Хайруллин глотнул морса. Не тот вкус. Видимо, его нужно было лить в высохшую глотку. Он здесь не свой, никогда не был своим… и все же идея – быть может, забытая и обитателями этого места, и всеми на свете, может, изуродованная, поросшая сорняками, – она жила в нем, единственная несомненная после всего.
Магас уже ждал в дверях, возле таблички «Юридические консультации». Они с гостем без слов пожали друг другу руки и прошли в кабинет. Хайруллин молча извлек телефон, и Магас достал металлический ящик, в который убрал и его, и свой гаджет. Крутанулся, демонстрируя, что нигде не спрятал другой аппарат. Хайруллин отмахнулся: все это привычки; он не собирался выдавать настоящие секреты.

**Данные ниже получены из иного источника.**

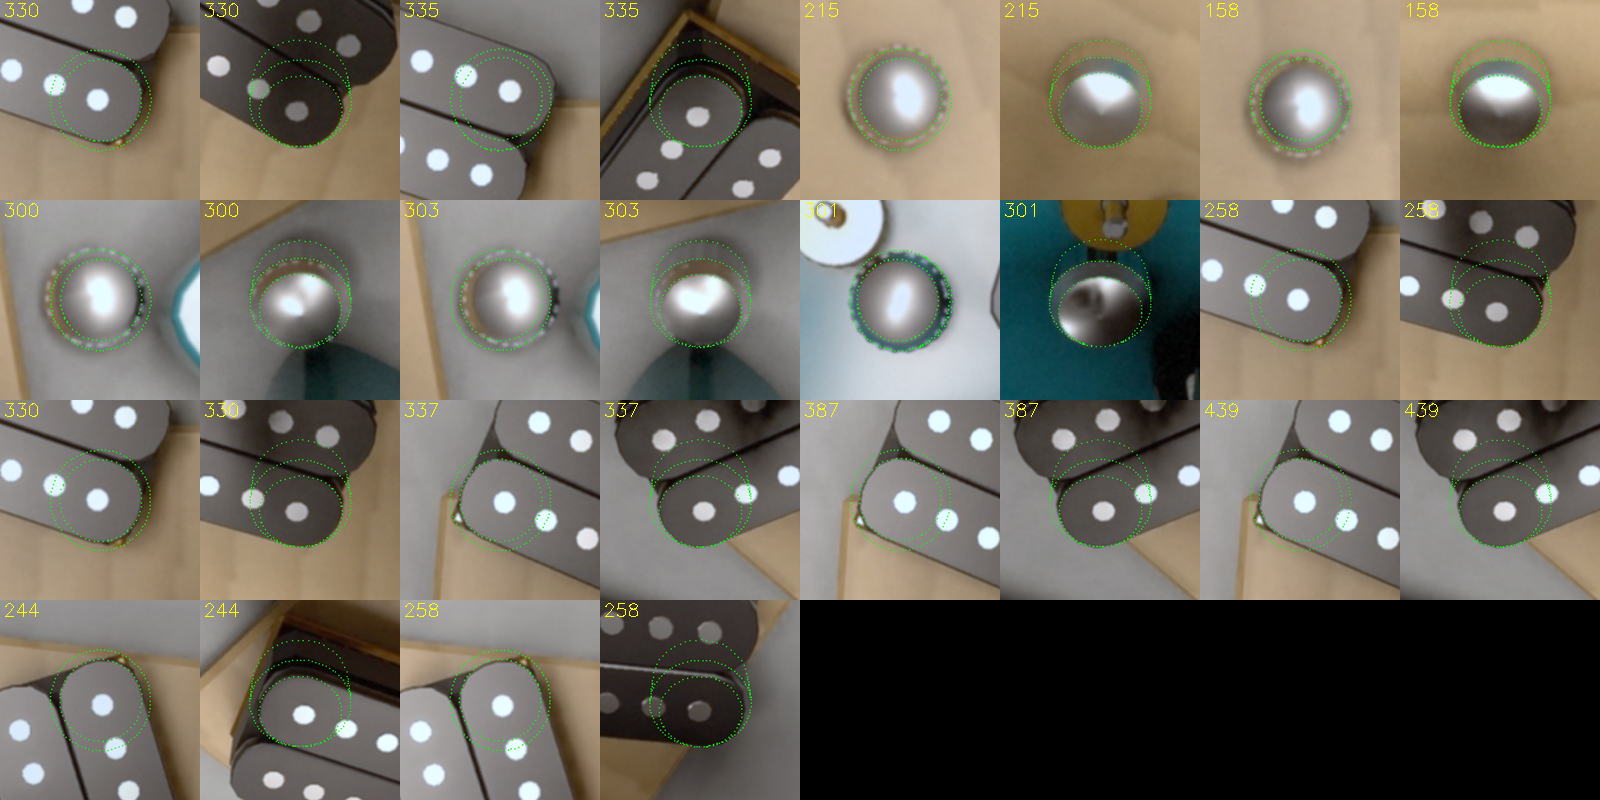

Три стены были перегорожены тяжеловесными книжными шкафами, неряшливость и нестройность внутри которых свидетельствовала о том, что это не антураж, а живая библиотека. Массивный стол был безо всякого порядка и отбора заставлен сувенирами с разных берегов мира; из рабочего, пожалуй, имелся только планшет. Магас носил все ту же шапочку-чульо – оплот простодушия над тщательно подобранным революционным гардеробом: брюки-чиносы от «Авам», льняной пиджак от процветающего радфем бренда, футболка с красной звездой и холщовые эспадрильи, производившиеся на территории наксалитов. Хайруллин, конечно, не узнал большинство марок. Он был в полицейской форме, в которую ненавидящие, презрительные взгляды били, как в бронежилет.
Хайруллин сел в глубокое кожаное кресло, заявлявшее о гостеприимстве хозяина, который для себя выбрал непритязательное офисное сиденье. Потребовалась пара секунд, чтобы почувствовать: трещины в голосе залатаны.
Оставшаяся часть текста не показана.